A leading German opera house has cancelled performances of a Mozart opera because of security fears stirred by a scene that depicts the severed head of the Prophet Muhammad, prompting a storm of protest here about what many see as the surrender of artistic freedom. The Deutsche Oper Berlin said Tuesday that it had pulled “Idomeneo” from its fall schedule after the police warned of an “incalculable risk” to the performers and the audience. The company’s director, Kirsten Harms, said she regretted the decision but felt she had no choice. She said she was told in August that the police had received an anonymous threat, but she acted only after extensive deliberations. (Dempsey and Landler 2006)

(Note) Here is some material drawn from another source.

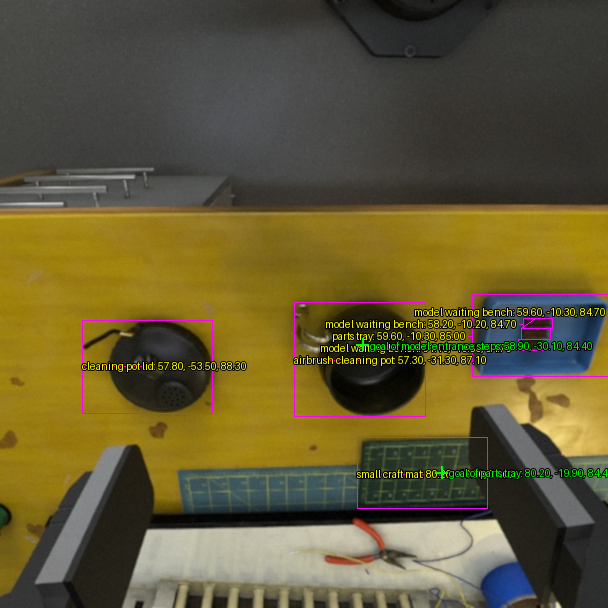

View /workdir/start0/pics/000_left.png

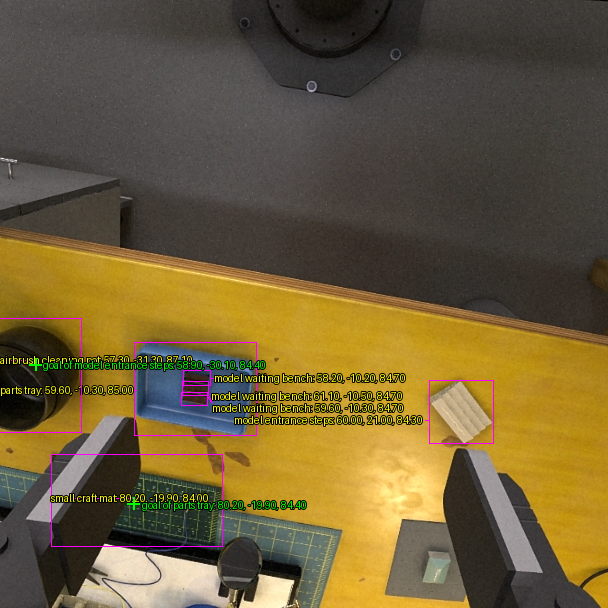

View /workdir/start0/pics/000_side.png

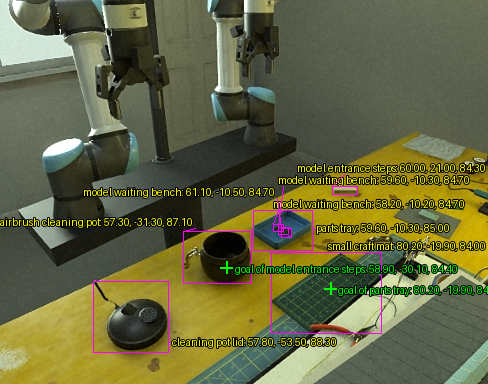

The international press picked up the story, and condemnation of the decision and not the offending scene echoed around the globe. The scene itself was shown repeatedly on television news so that anyone who might likely be offended had the opportunity even without going to the theatre.
To understand the implications of the Idomeneo controversy and its self-censorship we have to accept that what goes on in the privacy of a Western theatre or opera house has largely become an entirely private matter. It is an artistic act conducted between two sets of consenting partners–the performers and the spectators–and is therefore seldom of interest to the wider public sphere. Even when presented with nudity, obscenities or verbal abuse, a German subscription season audience has seen and heard much that is transgressive, even illegal in any other public setting. Doors will, on occasion, be slammed, as enraged and offended spectators leave the auditorium, but these are exceptions to a generally accepted state of tolerance. Just as boys will be boys, so too will artists be artists. Within this special institutional framework of constitutionally safeguarded freedom of expression, theatre, or in this case, opera criticism plays a key role.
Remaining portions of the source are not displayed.